*Original article published by Confebask (link)

The COVID19 pandemic has brought with it an unprecedented impact on the economy due to the need to completely paralyze the productive system to eradicate its expansion. The distancing and confinement measures have also significantly affected directly for consumption, generating a scenario of uncertainty and mistrust.

In the scope environment, there has been a turning point on the road to ecological transition. The fall in the consumption of fossil fuels has generated a 2020 scenario in which the largest drop to date in the greenhouse gas (GHG) emissions. According to report issued by the International Energy Agency (IEA), global GHGs will fall by 8%, which in absolute terms represents a drop never seen.

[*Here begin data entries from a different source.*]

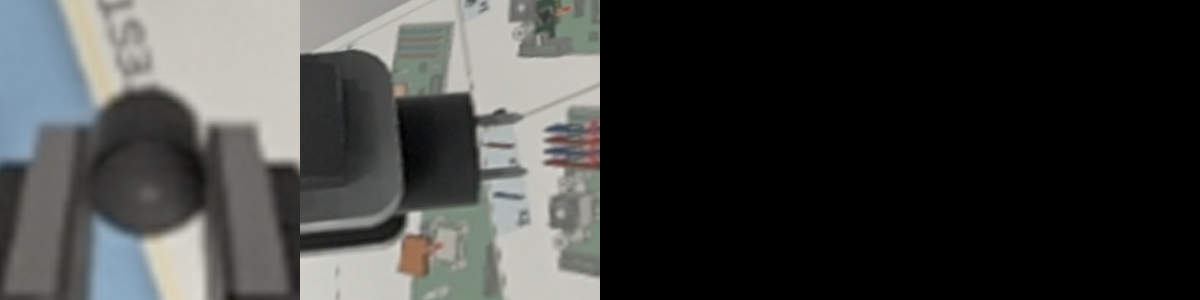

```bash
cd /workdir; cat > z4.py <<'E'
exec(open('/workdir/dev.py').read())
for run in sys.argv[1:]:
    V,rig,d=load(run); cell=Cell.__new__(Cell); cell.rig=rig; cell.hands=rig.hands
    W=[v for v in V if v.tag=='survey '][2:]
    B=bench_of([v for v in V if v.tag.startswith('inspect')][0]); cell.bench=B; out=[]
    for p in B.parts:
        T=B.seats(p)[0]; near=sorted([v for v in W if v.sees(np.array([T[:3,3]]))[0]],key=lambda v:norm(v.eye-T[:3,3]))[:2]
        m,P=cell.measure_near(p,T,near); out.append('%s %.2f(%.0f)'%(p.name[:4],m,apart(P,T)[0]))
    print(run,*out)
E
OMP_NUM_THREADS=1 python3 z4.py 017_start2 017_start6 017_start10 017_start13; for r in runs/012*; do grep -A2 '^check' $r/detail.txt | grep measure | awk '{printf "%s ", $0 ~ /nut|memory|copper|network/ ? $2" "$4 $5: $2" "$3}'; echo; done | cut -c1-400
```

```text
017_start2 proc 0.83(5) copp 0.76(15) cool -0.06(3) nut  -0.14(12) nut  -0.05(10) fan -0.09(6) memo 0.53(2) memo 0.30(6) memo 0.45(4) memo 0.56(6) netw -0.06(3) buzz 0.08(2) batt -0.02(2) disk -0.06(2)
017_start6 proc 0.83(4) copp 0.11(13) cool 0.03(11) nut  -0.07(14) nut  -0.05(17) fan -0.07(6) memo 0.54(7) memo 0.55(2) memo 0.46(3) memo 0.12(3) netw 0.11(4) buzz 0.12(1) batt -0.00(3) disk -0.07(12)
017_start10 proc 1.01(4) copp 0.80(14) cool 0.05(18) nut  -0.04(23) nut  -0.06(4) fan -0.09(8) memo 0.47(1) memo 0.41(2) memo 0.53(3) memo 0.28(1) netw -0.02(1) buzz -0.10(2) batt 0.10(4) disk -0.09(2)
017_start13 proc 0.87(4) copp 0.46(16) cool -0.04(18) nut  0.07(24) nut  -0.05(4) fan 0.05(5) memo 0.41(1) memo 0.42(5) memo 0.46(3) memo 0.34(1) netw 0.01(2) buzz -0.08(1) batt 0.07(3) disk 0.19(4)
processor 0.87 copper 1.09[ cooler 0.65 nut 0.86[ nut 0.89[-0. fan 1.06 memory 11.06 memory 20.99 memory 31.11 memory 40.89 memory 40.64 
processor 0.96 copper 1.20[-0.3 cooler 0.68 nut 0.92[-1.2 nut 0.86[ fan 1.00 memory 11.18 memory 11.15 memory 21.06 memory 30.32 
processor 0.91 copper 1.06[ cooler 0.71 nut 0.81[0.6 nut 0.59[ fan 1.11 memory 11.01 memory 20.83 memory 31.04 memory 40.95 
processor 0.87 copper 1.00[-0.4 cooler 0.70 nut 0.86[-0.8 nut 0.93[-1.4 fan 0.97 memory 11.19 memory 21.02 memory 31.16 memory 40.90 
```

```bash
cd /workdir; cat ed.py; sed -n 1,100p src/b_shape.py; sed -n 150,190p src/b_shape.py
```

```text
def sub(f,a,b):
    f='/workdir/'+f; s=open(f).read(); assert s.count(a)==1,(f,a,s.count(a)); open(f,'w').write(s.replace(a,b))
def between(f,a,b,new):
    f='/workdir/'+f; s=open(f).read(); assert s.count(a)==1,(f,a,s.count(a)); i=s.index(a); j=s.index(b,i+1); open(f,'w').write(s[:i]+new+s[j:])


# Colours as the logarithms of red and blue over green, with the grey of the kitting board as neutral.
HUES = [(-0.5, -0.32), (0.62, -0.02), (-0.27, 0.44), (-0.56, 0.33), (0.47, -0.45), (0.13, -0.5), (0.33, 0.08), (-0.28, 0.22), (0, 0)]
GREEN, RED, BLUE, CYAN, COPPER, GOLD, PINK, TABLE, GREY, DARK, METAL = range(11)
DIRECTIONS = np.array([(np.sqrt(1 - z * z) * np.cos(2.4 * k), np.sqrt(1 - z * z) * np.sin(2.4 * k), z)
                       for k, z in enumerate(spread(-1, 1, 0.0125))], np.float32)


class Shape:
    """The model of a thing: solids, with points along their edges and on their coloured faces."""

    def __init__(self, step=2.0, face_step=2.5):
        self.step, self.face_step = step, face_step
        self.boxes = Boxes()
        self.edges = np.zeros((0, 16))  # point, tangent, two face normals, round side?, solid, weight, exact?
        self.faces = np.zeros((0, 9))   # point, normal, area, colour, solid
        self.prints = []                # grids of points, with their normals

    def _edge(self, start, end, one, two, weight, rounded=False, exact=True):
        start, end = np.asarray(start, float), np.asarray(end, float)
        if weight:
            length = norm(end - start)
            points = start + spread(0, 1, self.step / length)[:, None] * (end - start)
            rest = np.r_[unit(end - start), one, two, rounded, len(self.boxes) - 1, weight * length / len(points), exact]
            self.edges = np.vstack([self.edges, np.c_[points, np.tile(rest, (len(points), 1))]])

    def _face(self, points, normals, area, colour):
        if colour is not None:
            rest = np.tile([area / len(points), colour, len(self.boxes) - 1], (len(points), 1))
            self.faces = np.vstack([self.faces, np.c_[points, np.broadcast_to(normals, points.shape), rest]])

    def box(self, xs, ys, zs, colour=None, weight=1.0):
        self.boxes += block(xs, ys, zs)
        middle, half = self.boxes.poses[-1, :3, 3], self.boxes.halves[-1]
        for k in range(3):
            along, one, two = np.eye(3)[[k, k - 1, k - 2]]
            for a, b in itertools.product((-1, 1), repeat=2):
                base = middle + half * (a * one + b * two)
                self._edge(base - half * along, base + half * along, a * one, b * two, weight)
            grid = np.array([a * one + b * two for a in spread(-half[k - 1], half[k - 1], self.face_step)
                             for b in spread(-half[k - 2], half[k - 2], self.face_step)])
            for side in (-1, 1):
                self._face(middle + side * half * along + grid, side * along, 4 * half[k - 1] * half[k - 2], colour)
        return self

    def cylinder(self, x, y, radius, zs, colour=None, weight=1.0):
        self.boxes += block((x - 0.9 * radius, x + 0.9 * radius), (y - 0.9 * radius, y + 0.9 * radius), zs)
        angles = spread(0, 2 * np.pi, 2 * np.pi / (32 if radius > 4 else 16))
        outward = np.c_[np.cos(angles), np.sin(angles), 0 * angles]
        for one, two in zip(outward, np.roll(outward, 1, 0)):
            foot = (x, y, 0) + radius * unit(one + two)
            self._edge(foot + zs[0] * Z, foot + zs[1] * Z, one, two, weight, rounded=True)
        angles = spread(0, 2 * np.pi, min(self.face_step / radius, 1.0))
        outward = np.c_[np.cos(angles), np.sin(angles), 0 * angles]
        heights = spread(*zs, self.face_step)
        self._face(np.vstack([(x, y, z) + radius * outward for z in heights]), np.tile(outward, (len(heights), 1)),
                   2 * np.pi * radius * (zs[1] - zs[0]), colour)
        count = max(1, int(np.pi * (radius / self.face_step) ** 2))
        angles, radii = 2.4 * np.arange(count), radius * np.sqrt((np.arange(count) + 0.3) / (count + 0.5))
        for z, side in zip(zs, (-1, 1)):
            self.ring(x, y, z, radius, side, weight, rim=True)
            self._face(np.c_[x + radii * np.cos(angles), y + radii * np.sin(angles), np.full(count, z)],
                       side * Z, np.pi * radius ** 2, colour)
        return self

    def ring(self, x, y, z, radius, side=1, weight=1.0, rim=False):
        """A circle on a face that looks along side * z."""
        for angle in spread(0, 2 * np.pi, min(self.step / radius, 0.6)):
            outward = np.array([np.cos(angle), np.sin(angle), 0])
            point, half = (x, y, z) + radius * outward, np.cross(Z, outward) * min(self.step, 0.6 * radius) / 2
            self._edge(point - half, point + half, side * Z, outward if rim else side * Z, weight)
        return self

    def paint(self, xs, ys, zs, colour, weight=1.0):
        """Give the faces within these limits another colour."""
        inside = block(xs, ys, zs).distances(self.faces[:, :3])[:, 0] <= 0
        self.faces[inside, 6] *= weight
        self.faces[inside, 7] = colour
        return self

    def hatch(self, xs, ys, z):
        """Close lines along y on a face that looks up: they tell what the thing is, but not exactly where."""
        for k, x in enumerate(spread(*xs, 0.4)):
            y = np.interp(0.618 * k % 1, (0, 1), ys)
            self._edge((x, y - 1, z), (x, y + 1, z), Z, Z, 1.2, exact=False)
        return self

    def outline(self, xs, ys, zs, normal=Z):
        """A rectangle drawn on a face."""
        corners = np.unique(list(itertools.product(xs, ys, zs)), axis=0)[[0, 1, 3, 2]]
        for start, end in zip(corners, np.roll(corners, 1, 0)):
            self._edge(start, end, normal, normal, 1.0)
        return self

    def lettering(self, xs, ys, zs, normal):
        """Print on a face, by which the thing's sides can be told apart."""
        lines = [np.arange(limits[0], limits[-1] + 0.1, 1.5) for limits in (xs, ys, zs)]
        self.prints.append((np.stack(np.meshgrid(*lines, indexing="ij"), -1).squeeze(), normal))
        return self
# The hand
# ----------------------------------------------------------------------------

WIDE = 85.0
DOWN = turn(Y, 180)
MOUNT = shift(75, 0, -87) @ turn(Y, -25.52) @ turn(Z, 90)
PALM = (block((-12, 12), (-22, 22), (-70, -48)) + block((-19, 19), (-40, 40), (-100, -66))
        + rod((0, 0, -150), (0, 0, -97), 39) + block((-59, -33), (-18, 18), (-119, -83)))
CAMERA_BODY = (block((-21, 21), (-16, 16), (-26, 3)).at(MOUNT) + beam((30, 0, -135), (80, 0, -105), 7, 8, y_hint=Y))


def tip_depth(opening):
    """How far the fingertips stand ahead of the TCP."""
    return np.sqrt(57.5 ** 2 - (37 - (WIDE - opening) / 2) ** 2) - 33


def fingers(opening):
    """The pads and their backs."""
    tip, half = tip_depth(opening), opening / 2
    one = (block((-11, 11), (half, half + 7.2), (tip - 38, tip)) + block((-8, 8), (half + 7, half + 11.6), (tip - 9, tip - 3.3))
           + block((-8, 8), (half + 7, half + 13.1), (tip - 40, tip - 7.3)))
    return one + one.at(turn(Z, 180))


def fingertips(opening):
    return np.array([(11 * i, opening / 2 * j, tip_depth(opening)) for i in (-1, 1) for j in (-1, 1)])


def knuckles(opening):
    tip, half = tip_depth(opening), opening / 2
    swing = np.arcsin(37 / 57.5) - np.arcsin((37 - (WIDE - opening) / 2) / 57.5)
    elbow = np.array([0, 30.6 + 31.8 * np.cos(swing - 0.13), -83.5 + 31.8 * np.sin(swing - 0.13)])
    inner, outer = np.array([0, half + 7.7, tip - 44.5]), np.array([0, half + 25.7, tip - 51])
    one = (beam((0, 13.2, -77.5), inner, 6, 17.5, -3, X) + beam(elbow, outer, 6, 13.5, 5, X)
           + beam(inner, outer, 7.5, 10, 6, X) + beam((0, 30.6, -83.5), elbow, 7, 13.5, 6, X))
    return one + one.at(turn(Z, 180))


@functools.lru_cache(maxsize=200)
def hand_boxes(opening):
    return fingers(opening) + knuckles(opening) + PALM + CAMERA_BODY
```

Even so, it would be necessary for these figures to be repeated year after year in order to reach net zero emissions by 2050.

After the shock of COVID19, short-term efforts to boost the recovery of our society are oriented to ensure a prompt reactivation economy and to ensure employment and social welfare. rescue measures immediate economic and social focus on the present (cyclical approach) and, at a given moment, they may forget the implications of challenges, such as climate emergency, which can still be understood to be related to the future generations and not so much with the present ones. However, the measures of recovery of the economic base do cover the long term (structural approach).

Opt for one or the other measures may alter the desired balance between economic, social and and environmental.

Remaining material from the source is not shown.